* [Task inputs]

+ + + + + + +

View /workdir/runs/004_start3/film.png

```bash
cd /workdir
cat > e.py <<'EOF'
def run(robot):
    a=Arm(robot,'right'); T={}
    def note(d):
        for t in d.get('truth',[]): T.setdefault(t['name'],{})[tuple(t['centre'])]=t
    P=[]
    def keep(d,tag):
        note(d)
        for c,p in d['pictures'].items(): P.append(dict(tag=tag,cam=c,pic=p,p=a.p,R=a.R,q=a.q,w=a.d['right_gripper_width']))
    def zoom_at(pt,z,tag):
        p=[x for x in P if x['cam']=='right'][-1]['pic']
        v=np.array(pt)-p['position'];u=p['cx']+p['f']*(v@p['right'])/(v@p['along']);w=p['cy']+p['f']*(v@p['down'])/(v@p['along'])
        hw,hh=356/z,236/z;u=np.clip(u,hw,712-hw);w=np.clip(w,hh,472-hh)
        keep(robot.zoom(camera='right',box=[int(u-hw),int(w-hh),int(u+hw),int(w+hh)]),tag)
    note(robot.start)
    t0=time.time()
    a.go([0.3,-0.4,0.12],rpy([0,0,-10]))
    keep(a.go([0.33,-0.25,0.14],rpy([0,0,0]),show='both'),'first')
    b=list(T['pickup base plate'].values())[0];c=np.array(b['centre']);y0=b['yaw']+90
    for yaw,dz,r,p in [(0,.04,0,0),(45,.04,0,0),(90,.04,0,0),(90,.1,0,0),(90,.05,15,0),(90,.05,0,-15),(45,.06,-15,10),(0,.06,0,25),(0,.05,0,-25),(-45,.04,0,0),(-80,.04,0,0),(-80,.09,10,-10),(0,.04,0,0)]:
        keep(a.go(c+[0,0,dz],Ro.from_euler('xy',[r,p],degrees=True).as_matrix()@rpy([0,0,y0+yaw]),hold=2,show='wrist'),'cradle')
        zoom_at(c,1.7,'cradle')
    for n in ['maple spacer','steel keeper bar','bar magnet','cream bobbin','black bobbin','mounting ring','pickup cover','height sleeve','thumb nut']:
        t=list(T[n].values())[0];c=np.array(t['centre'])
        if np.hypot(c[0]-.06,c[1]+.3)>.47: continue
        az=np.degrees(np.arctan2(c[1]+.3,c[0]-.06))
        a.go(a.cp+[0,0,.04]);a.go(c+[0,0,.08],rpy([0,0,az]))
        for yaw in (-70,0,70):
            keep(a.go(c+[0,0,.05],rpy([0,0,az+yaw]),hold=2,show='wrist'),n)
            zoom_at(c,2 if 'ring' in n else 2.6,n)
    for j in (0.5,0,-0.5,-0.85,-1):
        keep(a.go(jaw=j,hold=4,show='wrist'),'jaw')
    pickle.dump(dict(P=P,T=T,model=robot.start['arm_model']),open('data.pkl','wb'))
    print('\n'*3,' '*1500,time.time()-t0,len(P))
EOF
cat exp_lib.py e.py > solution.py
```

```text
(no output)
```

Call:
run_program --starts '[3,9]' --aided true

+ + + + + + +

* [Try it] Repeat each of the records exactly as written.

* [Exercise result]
View /workdir/runs/004_start3/film.png

```bash
cd /workdir
cat > e.py <<'EOF'
def run(robot):
    a=Arm(robot,'right'); T={}
    def note(d):
        for t in d.get('truth',[]): T.setdefault(t['name'],{})[tuple(t['centre'])]=t
    P=[]
    def keep(d,tag):
        note(d)
        for c,p in d['pictures'].items(): P.append(dict(tag=tag,cam=c,pic=p,p=a.p,R=a.R,q=a.q,w=a.d['right_gripper_width']))
    def zoom_at(pt,z,tag):
        p=[x for x in P if x['cam']=='right'][-1]['pic']
        v=np.array(pt)-p['position'];u=p['cx']+p['f']*(v@p['right'])/(v@p['along']);w=p['cy']+p['f']*(v@p['down'])/(v@p['along'])
        hw,hh=356/z,236/z;u=np.clip(u,hw,712-hw);w=np.clip(w,hh,472-hh)
        keep(robot.zoom(camera='right',box=[int(u-hw),int(w-hh),int(u+hw),int(w+hh)]),tag)
    note(robot.start)
    t0=time.time()
    a.go([0.3,-0.4,0.12],rpy([0,0,-10]))
    keep(a.go([0.33,-0.25,0.14],rpy([0,0,0]),show='both'),'first')
    b=list(T['pickup base plate'].values())[0];c=np.array(b['centre']);y0=b['yaw']+90
    for yaw,dz,r,p in [(0,.04,0,0),(45,.04,0,0),(90,.04,0,0),(90,.1,0,0),(90,.05,15,0),(90,.05,0,-15),(45,.06,-15,10),(0,.06,0,25),(0,.05,0,-25),(-45,.04,0,0),(-80,.04,0,0),(-80,.09,10,-10),(0,.04,0,0)]:
        keep(a.go(c+[0,0,dz],Ro.from_euler('xy',[r,p],degrees=True).as_matrix()@rpy([0,0,y0+yaw]),hold=2,show='wrist'),'cradle')
        zoom_at(c,1.7,'cradle')
    for n in ['maple spacer','steel keeper bar','bar magnet','cream bobbin','black bobbin','mounting ring','pickup cover','height sleeve','thumb nut']:
        t=list(T[n].values())[0];c=np.array(t['centre'])
        if np.hypot(c[0]-.06,c[1]+.3)>.47: continue
        az=np.degrees(np.arctan2(c[1]+.3,c[0]-.06))
        a.go(a.cp+[0,0,.04]);a.go(c+[0,0,.08],rpy([0,0,az]))
        for yaw in (-70,0,70):
            keep(a.go(c+[0,0,.05],rpy([0,0,az+yaw]),hold=2,show='wrist'),n)
            zoom_at(c,2 if 'ring' in n else 2.6,n)
    for j in (0.5,0,-0.5,-0.85,-1):
        keep(a.go(jaw=j,hold=4,show='wrist'),'jaw')
    pickle.dump(dict(P=P,T=T,model=robot.start['arm_model']),open('data.pkl','wb'))
    print('\n'*3,' '*1500,time.time()-t0,len(P))
EOF
cat exp_lib.py e.py > solution.py
```

```text
(no output)
```

Call:
run_program --starts '[3,9]' --aided true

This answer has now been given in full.